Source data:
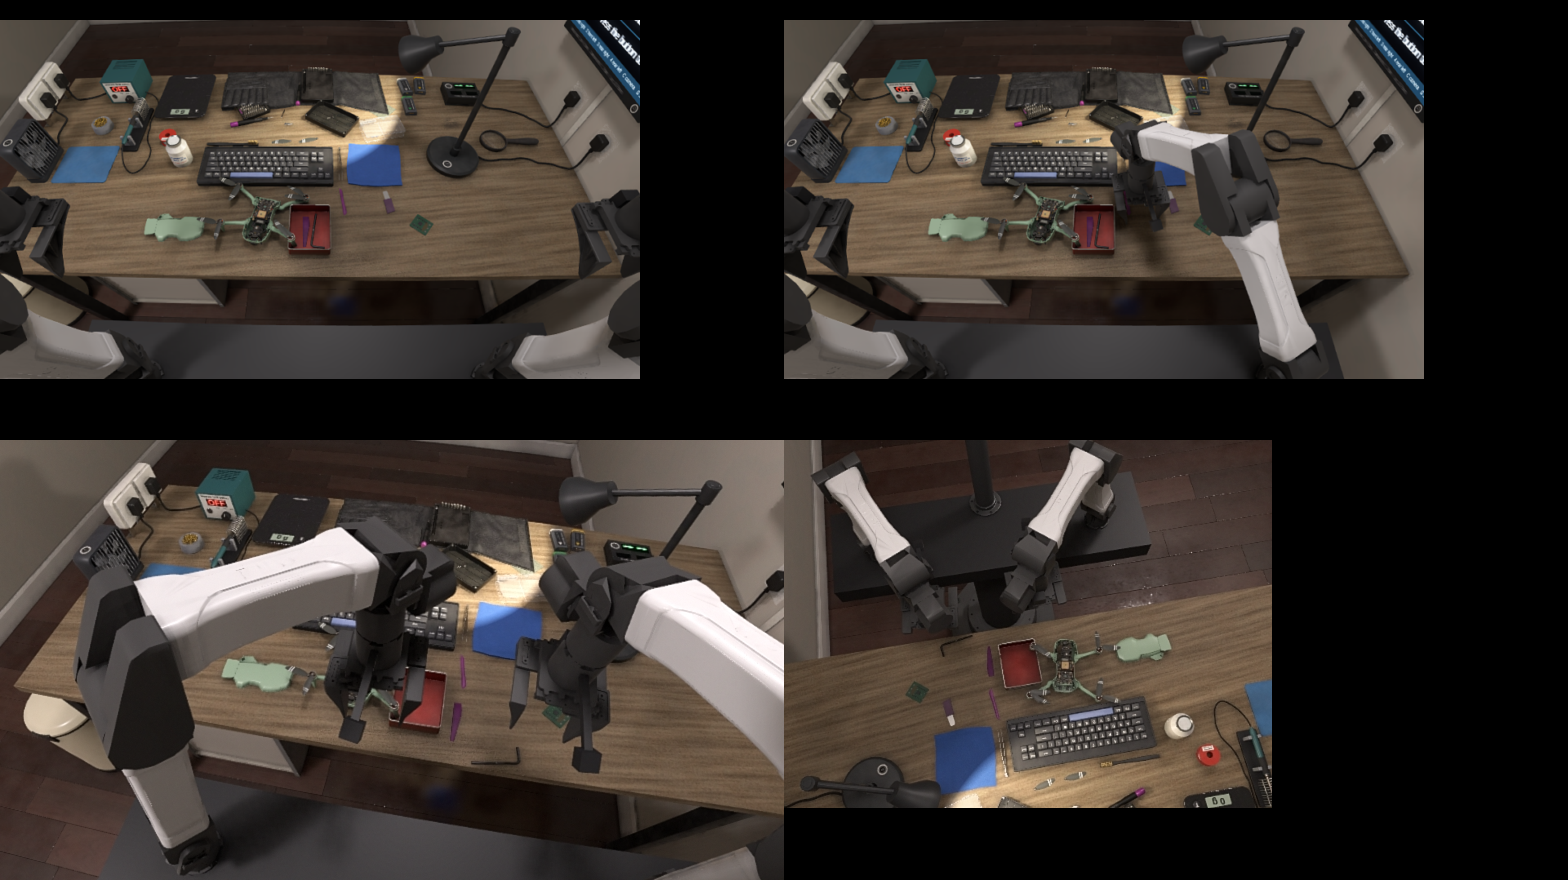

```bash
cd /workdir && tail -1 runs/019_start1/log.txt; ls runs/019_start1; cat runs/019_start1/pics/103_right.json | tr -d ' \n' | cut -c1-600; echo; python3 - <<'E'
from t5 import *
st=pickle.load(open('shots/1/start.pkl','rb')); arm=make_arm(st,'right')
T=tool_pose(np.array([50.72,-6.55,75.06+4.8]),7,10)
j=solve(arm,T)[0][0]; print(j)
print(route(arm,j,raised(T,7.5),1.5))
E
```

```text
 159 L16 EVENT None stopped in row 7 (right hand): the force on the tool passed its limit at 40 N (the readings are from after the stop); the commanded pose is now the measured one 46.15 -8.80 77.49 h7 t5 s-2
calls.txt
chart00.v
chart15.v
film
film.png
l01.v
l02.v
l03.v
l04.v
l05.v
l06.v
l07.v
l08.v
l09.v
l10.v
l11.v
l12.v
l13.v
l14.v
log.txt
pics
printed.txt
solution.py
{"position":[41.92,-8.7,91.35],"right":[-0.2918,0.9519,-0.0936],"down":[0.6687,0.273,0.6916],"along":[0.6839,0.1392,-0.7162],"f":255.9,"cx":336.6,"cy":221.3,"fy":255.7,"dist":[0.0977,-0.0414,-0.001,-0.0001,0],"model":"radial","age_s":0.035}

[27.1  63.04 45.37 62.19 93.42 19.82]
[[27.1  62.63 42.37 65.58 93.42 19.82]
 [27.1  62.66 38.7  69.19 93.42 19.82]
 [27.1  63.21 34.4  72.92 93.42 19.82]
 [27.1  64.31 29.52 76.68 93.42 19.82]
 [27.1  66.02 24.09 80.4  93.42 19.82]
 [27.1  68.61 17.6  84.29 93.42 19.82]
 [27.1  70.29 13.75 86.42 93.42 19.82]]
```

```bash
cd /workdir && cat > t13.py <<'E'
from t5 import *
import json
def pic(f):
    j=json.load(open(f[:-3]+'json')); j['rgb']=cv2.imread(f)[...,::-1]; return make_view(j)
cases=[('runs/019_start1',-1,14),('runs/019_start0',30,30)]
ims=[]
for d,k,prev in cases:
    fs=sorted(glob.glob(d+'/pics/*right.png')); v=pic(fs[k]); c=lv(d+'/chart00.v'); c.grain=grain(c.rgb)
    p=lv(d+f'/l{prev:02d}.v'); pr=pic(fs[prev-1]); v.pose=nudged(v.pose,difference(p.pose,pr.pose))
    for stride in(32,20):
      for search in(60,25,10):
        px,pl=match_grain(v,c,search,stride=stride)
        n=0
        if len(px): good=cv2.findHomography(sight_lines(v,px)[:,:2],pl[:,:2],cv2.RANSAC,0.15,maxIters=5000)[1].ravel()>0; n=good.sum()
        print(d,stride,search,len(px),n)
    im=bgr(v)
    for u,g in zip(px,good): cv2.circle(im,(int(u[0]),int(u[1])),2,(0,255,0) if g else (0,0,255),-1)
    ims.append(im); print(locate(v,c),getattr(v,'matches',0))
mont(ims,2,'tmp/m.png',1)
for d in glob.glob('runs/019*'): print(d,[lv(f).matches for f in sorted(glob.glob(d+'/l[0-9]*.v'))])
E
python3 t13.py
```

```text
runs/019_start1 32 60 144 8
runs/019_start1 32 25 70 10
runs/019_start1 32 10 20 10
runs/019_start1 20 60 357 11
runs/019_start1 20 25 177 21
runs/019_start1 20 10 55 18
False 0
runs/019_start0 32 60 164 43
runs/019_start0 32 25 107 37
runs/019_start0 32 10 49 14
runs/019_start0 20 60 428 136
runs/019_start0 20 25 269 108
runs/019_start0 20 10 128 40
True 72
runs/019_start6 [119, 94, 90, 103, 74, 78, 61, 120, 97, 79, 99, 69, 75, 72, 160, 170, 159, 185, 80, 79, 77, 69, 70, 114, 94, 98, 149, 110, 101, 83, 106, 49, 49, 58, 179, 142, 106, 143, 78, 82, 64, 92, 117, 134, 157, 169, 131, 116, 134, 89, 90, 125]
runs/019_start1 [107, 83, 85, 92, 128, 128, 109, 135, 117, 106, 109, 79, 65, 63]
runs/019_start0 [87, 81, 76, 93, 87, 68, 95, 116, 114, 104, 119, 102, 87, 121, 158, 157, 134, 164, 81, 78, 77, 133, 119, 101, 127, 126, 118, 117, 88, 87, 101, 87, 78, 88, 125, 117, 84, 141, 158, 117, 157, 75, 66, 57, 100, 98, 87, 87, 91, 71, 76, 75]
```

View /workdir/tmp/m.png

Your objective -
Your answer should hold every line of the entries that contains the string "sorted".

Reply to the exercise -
    fs=sorted(glob.glob(d+'/pics/*right.png')); v=pic(fs[k]); c=lv(d+'/chart00.v'); c.grain=grain(c.rgb)
for d in glob.glob('runs/019*'): print(d,[lv(f).matches for f in sorted(glob.glob(d+'/l[0-9]*.v'))])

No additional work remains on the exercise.